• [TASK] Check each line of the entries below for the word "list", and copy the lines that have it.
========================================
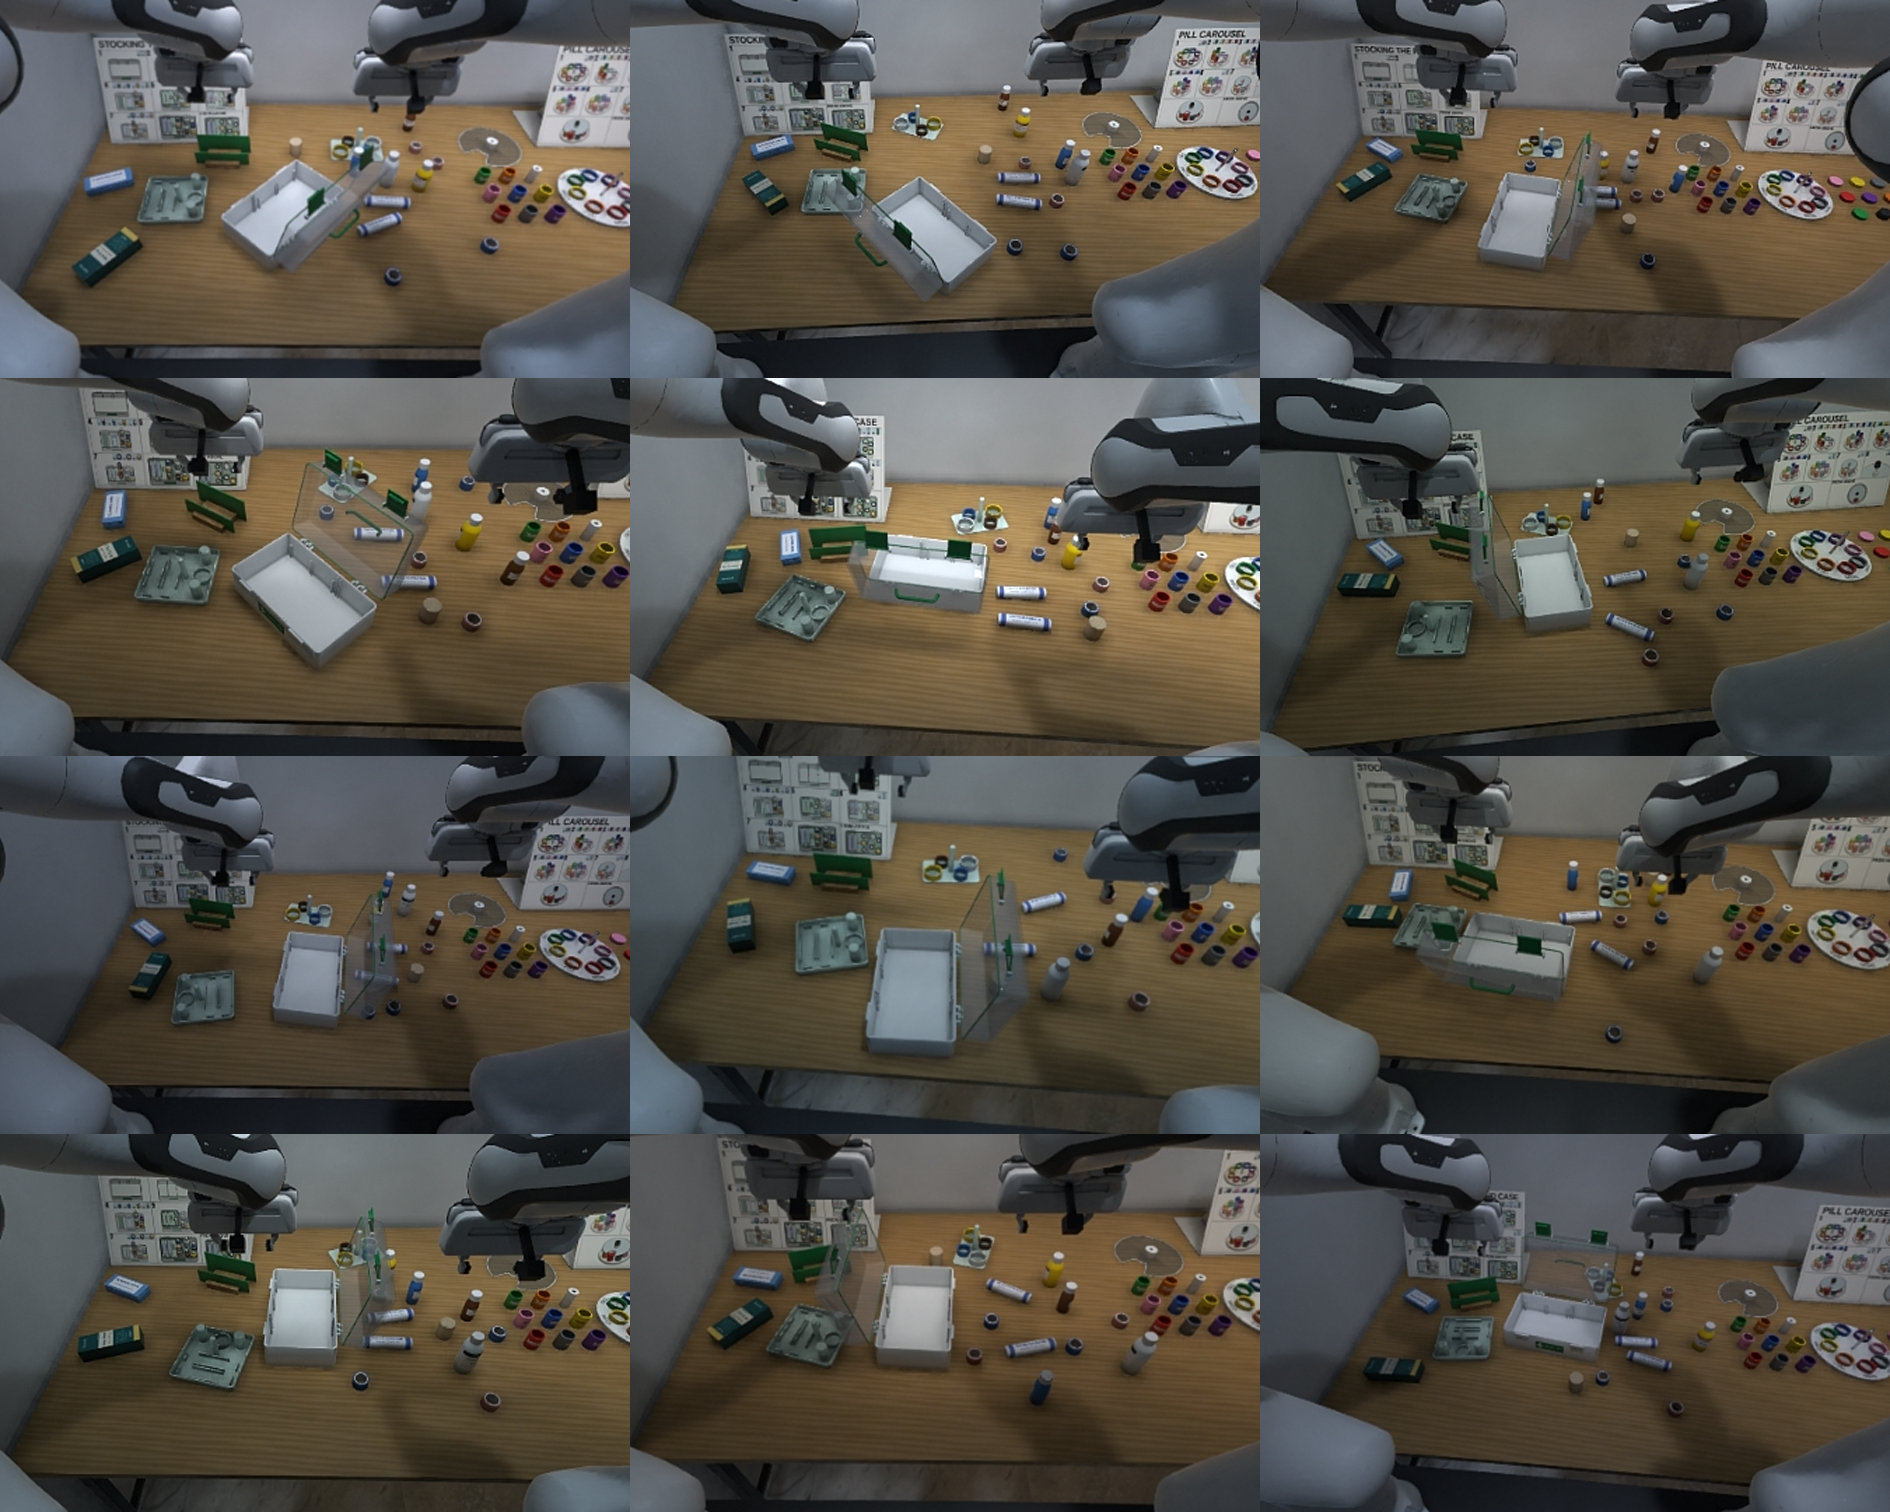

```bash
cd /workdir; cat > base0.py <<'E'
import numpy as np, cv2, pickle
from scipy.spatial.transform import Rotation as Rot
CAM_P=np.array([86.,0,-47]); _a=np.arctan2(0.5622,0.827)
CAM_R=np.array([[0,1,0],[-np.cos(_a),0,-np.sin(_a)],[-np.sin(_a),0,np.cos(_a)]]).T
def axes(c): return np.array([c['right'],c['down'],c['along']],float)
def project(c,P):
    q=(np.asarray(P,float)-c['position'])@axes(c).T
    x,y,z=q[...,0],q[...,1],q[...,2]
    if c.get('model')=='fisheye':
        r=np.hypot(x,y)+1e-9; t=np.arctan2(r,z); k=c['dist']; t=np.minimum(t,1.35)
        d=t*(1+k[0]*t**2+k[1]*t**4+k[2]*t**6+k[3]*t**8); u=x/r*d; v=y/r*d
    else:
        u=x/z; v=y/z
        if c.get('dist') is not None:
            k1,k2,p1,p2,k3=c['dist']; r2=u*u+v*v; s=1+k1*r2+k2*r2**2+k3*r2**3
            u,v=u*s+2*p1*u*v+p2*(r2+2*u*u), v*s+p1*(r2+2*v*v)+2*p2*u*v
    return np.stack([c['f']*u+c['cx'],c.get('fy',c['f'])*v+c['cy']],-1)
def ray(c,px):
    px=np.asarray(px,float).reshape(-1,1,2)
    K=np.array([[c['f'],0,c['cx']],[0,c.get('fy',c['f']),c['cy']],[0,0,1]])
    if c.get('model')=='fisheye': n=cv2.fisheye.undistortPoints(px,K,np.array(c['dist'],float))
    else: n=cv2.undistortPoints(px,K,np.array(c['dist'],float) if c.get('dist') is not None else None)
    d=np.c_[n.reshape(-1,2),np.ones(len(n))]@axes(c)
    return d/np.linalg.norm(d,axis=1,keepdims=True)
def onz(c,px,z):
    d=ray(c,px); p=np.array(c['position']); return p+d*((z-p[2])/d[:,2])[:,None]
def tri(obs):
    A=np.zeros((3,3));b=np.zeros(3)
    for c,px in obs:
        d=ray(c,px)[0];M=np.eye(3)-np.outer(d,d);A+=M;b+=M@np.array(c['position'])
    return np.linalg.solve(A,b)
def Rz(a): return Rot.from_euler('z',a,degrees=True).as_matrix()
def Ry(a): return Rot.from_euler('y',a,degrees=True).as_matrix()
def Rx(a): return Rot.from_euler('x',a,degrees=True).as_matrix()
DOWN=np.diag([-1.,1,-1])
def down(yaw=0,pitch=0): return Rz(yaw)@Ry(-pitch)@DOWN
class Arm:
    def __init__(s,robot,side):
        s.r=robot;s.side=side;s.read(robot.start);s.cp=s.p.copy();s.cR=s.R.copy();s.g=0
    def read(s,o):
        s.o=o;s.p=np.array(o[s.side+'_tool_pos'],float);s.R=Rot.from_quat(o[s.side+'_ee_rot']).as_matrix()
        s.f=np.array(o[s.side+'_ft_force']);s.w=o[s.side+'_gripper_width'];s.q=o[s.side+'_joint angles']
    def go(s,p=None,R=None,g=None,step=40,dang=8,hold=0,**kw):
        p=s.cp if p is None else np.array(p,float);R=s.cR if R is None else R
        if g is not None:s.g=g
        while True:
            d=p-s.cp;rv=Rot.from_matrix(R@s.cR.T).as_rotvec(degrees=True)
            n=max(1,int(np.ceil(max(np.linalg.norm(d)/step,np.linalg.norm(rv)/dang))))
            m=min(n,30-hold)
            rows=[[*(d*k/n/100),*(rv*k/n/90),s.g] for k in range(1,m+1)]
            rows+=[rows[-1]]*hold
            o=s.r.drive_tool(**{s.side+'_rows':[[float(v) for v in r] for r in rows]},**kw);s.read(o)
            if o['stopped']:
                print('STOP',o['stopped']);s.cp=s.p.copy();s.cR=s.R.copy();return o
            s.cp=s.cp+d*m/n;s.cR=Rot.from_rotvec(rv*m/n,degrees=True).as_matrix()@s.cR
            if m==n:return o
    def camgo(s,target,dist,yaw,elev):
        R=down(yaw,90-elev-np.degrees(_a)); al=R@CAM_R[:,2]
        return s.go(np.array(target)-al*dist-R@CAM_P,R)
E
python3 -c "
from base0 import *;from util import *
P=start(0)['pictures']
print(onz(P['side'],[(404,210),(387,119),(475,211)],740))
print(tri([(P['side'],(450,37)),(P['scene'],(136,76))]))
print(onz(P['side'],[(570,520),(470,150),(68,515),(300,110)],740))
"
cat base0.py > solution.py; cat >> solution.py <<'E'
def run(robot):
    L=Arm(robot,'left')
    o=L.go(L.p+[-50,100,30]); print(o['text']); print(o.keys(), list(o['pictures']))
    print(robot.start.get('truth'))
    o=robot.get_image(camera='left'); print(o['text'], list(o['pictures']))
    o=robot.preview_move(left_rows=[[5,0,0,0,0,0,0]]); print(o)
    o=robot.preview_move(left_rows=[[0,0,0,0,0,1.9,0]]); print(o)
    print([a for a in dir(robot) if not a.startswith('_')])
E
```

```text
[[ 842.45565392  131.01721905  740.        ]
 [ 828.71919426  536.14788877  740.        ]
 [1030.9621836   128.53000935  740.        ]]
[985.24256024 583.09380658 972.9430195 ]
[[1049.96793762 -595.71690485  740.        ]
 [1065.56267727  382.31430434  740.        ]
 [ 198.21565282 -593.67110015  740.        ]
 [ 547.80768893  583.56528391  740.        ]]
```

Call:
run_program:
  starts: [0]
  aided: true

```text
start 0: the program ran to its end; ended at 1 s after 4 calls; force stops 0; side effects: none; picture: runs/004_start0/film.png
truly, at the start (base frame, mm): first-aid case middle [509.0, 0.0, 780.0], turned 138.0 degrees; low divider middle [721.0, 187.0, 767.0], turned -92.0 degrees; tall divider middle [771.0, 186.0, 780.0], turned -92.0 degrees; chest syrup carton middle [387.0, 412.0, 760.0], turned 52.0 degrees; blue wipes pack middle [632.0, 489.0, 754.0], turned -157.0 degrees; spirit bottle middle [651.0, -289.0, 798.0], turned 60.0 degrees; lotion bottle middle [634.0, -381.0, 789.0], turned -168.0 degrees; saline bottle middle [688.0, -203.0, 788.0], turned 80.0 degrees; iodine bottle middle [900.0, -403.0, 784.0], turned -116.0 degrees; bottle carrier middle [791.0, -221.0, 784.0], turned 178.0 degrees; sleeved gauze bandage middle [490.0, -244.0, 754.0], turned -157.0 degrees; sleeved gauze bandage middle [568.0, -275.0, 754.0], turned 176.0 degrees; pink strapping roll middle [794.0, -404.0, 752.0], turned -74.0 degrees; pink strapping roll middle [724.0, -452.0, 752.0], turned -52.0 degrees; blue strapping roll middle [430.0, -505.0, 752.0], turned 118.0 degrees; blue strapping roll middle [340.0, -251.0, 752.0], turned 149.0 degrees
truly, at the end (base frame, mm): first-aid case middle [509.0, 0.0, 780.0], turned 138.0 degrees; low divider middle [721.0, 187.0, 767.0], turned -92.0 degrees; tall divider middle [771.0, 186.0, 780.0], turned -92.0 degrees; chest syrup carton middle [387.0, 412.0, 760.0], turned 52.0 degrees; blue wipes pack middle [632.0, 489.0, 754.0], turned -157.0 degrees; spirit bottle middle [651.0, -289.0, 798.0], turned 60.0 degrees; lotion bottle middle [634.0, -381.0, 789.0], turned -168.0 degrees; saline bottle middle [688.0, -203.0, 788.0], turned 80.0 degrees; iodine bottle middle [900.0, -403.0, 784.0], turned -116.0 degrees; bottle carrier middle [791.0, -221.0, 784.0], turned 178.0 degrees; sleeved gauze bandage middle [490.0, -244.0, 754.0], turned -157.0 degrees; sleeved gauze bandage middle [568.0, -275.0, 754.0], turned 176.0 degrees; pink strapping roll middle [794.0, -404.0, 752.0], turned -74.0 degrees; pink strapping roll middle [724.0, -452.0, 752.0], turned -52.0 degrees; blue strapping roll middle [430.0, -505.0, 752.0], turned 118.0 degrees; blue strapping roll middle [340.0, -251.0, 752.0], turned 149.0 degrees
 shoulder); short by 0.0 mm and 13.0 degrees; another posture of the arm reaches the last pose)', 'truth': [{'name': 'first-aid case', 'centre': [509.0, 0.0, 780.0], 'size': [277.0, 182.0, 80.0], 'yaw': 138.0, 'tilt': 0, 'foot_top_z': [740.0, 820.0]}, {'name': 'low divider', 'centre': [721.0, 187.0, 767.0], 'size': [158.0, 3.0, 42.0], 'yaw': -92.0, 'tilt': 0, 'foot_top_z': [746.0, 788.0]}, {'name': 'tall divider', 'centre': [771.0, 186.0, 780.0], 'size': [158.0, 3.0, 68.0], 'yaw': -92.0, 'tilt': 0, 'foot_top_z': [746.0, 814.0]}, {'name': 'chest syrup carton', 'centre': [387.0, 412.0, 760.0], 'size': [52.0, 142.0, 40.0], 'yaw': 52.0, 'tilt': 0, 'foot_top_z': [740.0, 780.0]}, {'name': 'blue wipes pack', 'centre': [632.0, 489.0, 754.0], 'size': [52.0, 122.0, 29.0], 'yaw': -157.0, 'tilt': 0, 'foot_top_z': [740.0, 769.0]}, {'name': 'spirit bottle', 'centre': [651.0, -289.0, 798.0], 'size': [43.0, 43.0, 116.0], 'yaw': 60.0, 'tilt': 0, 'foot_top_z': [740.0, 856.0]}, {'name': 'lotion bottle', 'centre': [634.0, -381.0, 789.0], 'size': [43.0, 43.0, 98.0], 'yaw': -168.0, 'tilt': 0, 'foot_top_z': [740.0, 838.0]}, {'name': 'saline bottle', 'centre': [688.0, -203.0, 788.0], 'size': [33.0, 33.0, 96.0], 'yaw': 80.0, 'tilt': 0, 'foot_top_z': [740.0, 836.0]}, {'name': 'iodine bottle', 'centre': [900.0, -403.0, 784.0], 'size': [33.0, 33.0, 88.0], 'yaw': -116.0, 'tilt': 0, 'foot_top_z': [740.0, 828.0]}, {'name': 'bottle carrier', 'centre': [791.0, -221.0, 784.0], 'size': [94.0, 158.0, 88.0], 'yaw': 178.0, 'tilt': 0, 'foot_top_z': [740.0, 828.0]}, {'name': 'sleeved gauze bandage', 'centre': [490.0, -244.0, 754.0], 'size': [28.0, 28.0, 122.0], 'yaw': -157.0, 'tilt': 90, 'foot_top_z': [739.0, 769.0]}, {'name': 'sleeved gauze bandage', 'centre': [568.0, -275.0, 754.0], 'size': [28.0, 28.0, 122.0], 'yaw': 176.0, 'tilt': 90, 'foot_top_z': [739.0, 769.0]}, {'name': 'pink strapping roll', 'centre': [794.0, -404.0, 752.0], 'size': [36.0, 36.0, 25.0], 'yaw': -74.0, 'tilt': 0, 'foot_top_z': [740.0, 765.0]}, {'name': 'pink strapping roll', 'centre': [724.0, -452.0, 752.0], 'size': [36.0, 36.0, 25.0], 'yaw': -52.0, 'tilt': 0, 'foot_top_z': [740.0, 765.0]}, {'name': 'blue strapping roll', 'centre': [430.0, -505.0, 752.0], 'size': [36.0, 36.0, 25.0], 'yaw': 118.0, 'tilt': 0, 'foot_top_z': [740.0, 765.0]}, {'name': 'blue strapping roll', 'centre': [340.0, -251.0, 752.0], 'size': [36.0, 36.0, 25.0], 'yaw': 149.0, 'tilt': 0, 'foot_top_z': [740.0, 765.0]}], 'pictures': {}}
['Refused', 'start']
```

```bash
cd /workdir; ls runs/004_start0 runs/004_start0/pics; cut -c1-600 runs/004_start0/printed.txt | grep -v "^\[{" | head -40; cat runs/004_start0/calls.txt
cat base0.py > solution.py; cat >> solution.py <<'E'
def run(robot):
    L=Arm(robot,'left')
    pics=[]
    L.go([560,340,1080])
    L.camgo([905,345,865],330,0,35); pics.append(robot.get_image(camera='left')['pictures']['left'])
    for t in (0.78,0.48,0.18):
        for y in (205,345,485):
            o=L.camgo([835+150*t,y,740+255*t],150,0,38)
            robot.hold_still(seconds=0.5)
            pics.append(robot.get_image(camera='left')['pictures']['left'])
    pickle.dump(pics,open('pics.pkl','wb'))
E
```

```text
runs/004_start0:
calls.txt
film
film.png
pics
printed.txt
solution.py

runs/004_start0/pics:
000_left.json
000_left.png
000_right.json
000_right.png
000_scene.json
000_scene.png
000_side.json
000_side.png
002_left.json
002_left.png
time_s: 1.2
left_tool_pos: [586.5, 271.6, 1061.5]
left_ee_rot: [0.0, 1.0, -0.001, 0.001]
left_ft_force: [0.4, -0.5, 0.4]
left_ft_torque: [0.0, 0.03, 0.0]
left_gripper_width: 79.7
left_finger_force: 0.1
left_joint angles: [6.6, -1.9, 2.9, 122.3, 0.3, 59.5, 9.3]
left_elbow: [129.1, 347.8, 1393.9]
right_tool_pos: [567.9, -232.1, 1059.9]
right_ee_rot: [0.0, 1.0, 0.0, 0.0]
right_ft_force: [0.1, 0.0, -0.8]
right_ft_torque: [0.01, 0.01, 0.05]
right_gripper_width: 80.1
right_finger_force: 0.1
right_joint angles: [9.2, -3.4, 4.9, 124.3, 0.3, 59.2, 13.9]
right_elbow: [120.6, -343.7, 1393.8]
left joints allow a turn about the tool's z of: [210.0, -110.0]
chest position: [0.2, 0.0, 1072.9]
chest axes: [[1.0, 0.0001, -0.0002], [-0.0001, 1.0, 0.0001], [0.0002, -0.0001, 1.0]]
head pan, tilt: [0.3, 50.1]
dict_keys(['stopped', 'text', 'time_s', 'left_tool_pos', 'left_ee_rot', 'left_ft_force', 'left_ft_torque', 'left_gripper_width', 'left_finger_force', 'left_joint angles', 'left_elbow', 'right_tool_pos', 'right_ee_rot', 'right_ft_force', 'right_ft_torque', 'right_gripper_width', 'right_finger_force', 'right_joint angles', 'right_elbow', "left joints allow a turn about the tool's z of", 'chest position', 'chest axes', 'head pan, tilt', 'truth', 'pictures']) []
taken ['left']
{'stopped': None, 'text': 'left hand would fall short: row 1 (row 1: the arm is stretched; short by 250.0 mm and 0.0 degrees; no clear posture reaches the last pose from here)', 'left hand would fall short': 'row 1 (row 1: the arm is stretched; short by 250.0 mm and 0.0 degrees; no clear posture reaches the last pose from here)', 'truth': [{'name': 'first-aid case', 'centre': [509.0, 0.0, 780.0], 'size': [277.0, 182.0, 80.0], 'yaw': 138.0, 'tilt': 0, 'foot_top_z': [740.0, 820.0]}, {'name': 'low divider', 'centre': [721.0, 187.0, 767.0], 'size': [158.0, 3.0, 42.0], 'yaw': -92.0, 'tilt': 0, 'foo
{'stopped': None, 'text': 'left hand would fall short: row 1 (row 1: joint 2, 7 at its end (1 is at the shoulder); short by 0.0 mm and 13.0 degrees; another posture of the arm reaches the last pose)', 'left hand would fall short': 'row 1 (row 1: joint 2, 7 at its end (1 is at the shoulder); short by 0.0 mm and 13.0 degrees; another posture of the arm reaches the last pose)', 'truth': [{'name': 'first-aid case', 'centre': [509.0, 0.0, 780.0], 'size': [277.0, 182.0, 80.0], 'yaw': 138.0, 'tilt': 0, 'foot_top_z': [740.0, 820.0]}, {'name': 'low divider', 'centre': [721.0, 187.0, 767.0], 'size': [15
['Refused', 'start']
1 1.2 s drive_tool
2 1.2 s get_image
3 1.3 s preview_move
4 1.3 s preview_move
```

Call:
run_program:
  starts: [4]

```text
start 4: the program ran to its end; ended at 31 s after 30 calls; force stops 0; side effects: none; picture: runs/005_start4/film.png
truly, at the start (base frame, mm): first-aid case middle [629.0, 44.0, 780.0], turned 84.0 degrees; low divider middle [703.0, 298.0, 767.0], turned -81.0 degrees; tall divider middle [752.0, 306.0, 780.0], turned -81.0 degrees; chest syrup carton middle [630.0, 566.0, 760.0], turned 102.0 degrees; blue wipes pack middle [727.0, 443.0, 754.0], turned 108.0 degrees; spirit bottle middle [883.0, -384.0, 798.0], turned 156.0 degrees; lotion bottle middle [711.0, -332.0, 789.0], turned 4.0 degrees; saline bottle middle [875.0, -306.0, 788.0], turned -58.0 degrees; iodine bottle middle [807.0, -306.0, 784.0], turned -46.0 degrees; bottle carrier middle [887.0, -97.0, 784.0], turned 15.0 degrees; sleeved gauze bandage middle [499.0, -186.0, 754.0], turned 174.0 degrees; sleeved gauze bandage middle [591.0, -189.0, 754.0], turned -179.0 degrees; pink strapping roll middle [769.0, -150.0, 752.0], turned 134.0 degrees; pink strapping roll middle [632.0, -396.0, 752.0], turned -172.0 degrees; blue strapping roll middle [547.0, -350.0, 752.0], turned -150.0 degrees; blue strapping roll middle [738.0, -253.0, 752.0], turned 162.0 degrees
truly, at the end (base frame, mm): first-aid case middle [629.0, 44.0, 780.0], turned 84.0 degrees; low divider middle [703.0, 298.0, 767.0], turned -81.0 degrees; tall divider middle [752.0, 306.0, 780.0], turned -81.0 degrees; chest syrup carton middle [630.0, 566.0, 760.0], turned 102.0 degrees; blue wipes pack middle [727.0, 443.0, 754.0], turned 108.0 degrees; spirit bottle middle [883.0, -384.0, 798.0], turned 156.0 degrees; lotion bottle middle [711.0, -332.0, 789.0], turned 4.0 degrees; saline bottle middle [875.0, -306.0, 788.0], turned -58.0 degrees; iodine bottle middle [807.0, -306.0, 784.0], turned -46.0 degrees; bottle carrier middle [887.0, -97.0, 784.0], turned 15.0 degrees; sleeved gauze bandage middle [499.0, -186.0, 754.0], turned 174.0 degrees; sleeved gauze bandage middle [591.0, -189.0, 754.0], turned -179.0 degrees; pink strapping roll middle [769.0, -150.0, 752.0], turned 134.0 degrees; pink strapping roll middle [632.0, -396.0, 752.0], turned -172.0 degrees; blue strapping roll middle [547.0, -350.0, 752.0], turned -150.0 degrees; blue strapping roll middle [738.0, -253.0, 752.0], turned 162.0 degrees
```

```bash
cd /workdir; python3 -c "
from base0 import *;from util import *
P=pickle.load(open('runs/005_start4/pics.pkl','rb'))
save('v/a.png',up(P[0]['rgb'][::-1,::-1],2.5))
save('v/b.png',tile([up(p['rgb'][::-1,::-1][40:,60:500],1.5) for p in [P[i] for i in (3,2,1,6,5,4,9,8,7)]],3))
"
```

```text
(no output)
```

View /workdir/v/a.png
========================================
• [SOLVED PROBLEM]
    o=L.go(L.p+[-50,100,30]); print(o['text']); print(o.keys(), list(o['pictures']))
    o=robot.get_image(camera='left'); print(o['text'], list(o['pictures']))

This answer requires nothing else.